Thanks but no thanks
Many years ago I had a friend who wanted to help me when my second child had just been born. I did have my hands full with two children under two, but I kept telling her, “Thanks, but no thanks. I don’t need any help.” I honestly thought I was doing her a favor by not making any demands on her. Finally, in exasperation, she said, “Please let me help you. It would be doing me a favor!” I was stunned. I hadn’t realized how my refusal to accept her help had left her feeling helpless and inadequate.
Why is it so difficult for us to accept help from others? Maybe it’s because we don’t like admitting to our inadequacies. So we end up using “thank you” for actions that are routine and don’t necessarily fill us with waves of gratitude. For example, when the busboy refills your water glass, isn’t that his job? Yet I know that I find myself saying thank you to him. What is going on there? Think about it – not saying “thank you” makes a silent but effective statement of inequality, such as “Your job is to serve me and my job is to accept that service.” By not thanking the busboy, I affirm my superior position over him. When I do say the words of thanks, I am sending a different message altogether – “Your service is generous and unexpected; we are not on different social levels, but social equals who serve each other out of choice, not obligation.” Of course, when we leave a tip for the waiter that we expect is shared with the busboy, we return the busboy’s gift with one of equal value (at least from our perspective!). The tip, construed as an option rather than an obligation, denies the reality that the tip is indeed payment for services rendered, and not a gift. The unacknowledged result of the “thank you” to the busboy is that inequality is denied and obligation masquerades as gift.

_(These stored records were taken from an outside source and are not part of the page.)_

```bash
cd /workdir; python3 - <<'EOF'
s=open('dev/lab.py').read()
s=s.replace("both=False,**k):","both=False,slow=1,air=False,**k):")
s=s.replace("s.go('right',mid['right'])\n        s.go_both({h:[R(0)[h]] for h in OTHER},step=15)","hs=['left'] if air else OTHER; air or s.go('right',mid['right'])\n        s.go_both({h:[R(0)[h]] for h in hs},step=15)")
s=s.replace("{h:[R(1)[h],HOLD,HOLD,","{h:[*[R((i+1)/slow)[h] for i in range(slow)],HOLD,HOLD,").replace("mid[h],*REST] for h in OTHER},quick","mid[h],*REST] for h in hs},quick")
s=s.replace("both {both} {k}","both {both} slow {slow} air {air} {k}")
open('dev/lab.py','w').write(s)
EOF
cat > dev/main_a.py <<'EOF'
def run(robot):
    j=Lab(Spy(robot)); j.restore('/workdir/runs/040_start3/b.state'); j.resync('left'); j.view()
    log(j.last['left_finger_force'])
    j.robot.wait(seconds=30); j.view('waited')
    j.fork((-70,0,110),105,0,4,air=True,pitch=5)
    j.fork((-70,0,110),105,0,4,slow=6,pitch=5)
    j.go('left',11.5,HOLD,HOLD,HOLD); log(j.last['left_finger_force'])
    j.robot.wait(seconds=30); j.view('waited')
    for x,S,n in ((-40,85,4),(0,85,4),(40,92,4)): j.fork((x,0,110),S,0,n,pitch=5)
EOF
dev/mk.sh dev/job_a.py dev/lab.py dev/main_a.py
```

I find this interesting for two reasons. The first is how it reveals the American obsession with equality. Even when inequality is built into the relationship, we conceal or deny it beneath a veneer of social niceties. The other reason is how it messes with a genuine experience of gratitude. By perpetrating the double illusion that (1) inequality is absent from a relationship of obvious inequality, and (2) that an obligation is a gift, we may begin to lose sight of what it feels like to be on the receiving end of genuine generosity. Equality is indeed a wonderful thing, but inequality has its virtues as well. The experience of gratitude contains within it an assumption of inequality. In other words, gratitude is a response to being given something undeserved and generous by someone who, by their gift, disrupts the equilibrium of your relationship. In the flood of gratitude, words often fail us. We might say, “thank you isn’t enough” or “how can I ever repay you?” The point of a truly generous gift is that there is no expectation of repayment, no possibility of being able to return in kind something of equal value, like a tip for a filled water glass. No “thank you” can effectively conceal just how unequal your relationship has become or just how marvelous that feels.
Getting comfortable with feeling inferior, inadequate or just plain needy may make it possible to recognize authentic gifts from family, friends and strangers and thus to experience the joy of gratitude. It may help our relationship with God as well – or the Divine or Spirit – however you conceive of that which is bigger than we are. You see, if we deny that there is something bigger than we are with which we can never achieve equality, the possibility for Divine generosity is reasoned away. We end up treating God like a busboy, offering the Divine a perfunctory “thank you” for services rendered, feigning equality where none is possible and shutting down the possibility of true gift. What I’m suggesting is that sometimes a “thank you”, nice as it is, can function more like a “thanks, but no thanks” allowing us to preempt gifts with an illusion of self-sufficiency, which is the ultimate position of superiority.
It is still hard for me to this day, almost 30 years after my children were born, to admit when I need help. When I can do it, when I allow someone else to see my need and respond to it with a gift for which no “thank you” will ever be enough, my feeling of inadequacy melts into waves of gratitude and joy. I know it’s counter-intuitive – Americans are supposed to be all about equality and self-sufficiency. But if you try admitting your inadequacy, gift and gratitude just might take you by surprise.